Furthermore, the nanocomposite exhibits good stability, meaning it can maintain its structure and properties over time and under various conditions. This stability is essential for practical applications, as it ensures the longevity and reliability of the nanocomposite's performance.

Lastly, the nanocomposite demonstrates good reusability, indicating that it can be utilized multiple times without significant degradation in its properties or performance. This property is advantageous for cost-effectiveness and sustainability, as it reduces the need for frequent replacement or replenishment of the nanocomposite.
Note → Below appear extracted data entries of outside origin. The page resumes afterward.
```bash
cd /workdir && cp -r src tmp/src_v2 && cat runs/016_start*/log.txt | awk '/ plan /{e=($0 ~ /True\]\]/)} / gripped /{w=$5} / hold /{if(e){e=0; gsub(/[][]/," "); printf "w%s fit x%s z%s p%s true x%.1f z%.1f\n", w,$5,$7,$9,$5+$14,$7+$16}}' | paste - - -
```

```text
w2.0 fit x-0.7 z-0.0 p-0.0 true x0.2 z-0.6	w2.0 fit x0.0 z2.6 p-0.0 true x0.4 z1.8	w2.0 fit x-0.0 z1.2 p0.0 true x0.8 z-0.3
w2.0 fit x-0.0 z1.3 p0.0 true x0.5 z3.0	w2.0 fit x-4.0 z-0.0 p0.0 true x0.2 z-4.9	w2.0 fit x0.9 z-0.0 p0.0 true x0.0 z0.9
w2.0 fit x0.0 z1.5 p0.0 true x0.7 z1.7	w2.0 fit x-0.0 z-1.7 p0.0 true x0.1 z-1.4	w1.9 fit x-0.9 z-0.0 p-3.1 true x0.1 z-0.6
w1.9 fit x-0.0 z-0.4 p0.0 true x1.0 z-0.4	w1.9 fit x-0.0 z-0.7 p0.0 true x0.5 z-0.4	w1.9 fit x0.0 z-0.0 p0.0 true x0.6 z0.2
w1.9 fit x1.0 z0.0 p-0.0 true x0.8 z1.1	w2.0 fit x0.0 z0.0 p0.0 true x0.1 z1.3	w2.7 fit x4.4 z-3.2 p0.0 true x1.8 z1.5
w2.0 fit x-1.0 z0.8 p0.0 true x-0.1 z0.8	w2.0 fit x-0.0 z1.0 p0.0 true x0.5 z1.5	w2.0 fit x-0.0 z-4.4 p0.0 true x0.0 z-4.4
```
Inhibition of recombination and spatial charge separation via Z-scheme mechanism

The CuO@A-TiO2/Ro-TiO2 nanocomposite inhibits recombination and promotes spatial charge separation through the Z-scheme mechanism, which involves the following steps:

  1. 1.

    Photoexcitation: Under UV or visible light irradiation, both CuO and TiO2 are excited, generating electron–hole pairs. CuO, with a narrower bandgap, can absorb visible light and generate electrons in its conduction band (CB) and holes in its valence band (VB). Similarly, TiO2, with a wider bandgap, can absorb UV light and generate electrons in its CB and holes in its VB.

  2. 2.

    Charge transfer: The photogenerated electrons from CuO's CB are transferred to the VB of TiO2, while the holes from TiO2's VB are transferred to the CB of CuO. This charge transfer occurs at the heterojunction interface between CuO and TiO2, facilitated by the difference in their band positions.

  3. 3.

    Spatial charge separation: The transferred electrons and holes are spatially separated, with electrons accumulating in the CB of TiO2 and holes accumulating in the VB of CuO. This spatial separation prevents the recombination of electrons and holes, which would otherwise reduce the photocatalytic activity.

  4. 4.

    Redox reactions: The separated electrons and holes can participate in redox reactions. The electrons in TiO2's CB can reduce pollutants, while the holes in CuO's VB can oxidize pollutants, leading to their degradation.

By facilitating charge transfer and spatial charge separation, the Z-scheme mechanism effectively inhibits electron–hole recombination in the CuO@A-TiO2/Ro-TiO2 nanocomposite. The spatial separation of electrons and holes ensures that they are available for redox reactions, thereby enhancing the photocatalytic activity of the nanocomposite.

Conclusion

In summary, this work successfully developed a high-performance CuO@A-TiO2/R-TiO2 nanocomposite photocatalyst via a facile sol–gel method. Several advanced characterization techniques were employed to systematically investigate the crystalline phases, morphology, elemental composition, and optical behavior of the nanocomposite. The photocatalytic activity evaluation revealed rapid degradation of the model dye pollutant Reactive Orange 16 under simulated solar light irradiation. The synergistic integration of narrow bandgap CuO with mixed phase TiO2 resulted in a Z-scheme mechanism that enabled effective spatial charge separation and inhibited recombination. This led to enhanced generation and longevity of reactive radical species, bolstering the photocatalytic activity. The two-pronged approach of incorporating visible light sensitization and retarding charge carrier recombination in the rationally designed nanocomposite proved highly effective. The present work successfully demonstrated the potential of carefully engineered multi-component nanocomposite photocatalysts for treatment of recalcitrant organic pollutants. This sets the stage for their practical application in large-scale water remediation under natural sunlight. Immediate future efforts should focus on exploring degradation of a diverse set of textile dyes, dye mixtures and real textile wastewater by the synthesized nanocomposite. Systematic studies evaluating the impacts of catalyst dose, pollutant concentration and water quality parameters would aid large-scale field deployment. From a materials development perspective, improving visible light absorption through co-catalyst loading and band structure modulation presents an exciting opportunity.